As “Teach Your Children” is replaced by Marilyn Manson’s “Deep Six,” I zip past what remains of the Walmart entrance, now a heavily barricaded, steel-enforced complex cloistered with cars and caravans of people in surgical masks and handkerchiefs. Some of them are zigzagging between mini-vans with shopping carts overflowing with paper towels and charcoal briquettes, their body language as screwed as their eyes.

I think of the lyrics still lingering from Crosby, Stills, Nash & Young’s classic tune and I wonder what these people will tell their children when they recount this bugfuck period in our history. Will they mention the woman who sunk her teeth into an elderly man before kicking the dick out of him for 24 rolls of toilet paper? or the man who murdered a dude for the same?

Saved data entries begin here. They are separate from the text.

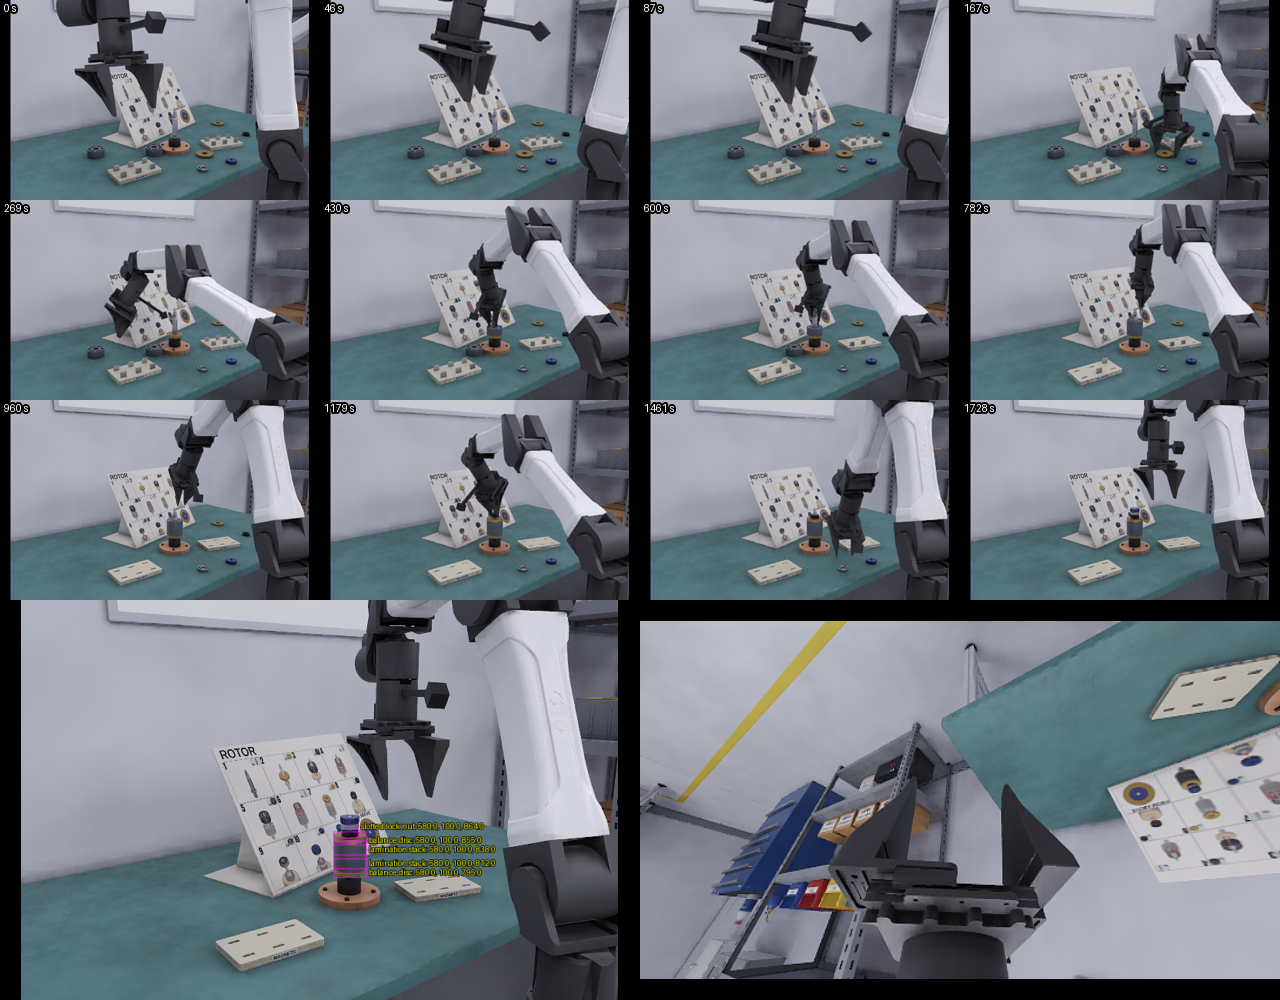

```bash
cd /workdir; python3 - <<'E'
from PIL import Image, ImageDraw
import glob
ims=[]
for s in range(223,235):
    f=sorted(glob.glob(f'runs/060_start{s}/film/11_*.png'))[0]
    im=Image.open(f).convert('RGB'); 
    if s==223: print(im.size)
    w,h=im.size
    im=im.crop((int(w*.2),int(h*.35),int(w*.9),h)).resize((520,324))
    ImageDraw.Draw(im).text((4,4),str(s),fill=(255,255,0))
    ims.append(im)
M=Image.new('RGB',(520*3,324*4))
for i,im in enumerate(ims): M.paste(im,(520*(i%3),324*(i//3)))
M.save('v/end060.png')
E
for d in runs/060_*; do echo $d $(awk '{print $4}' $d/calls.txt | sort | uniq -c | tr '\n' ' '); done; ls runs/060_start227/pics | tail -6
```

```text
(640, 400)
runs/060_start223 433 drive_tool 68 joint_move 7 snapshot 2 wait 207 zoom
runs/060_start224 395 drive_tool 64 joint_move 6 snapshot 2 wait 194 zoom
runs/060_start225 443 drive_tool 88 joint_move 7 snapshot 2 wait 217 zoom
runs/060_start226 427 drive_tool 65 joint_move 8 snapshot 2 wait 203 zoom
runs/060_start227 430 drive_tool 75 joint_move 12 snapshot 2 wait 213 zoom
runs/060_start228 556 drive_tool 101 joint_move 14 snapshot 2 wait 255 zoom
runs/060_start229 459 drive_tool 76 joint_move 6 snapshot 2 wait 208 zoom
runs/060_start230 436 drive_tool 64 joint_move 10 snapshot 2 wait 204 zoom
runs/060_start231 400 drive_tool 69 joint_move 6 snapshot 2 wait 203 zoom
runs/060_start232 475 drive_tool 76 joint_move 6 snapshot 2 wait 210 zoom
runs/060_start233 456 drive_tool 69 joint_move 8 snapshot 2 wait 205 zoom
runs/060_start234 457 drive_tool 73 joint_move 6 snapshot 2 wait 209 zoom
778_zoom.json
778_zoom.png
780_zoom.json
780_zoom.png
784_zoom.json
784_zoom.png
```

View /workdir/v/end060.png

Probably they’ll omit the fact that every American could have had a roll of shit paper just based on what Walmart sold to a select number of people in one 5-day period.

No doubt there are a lot of details we won’t bother to rehash, if for no other reason than they demonstrate something we aren’t ready to admit.

It’s a bizarre world, and we are bizarre people.

It’s been almost 50 days since Governor Cuomo signed the PAUSE Act in New York State and guys in big rigs still pull up to 7-Elevens without masks or gloves, smirking at their masked counterparts as they hustle their balls and sidle up to the counter to buy lottery tickets and cans of Skoal.

Some persist in believing that 5G is responsible for the novel coronavirus … despite living more than 200 miles from a 5G tower. Many insist that this is all a “libtard” hoax to control the masses while other people are robbed of closure when a loved one succumbs to the illness and they are forbidden from attending funeral services. The victims of this thing are dumped into the ground like snitches in ditches, denied a proper burial. And this isn’t even the weirdest shit we’ve seen.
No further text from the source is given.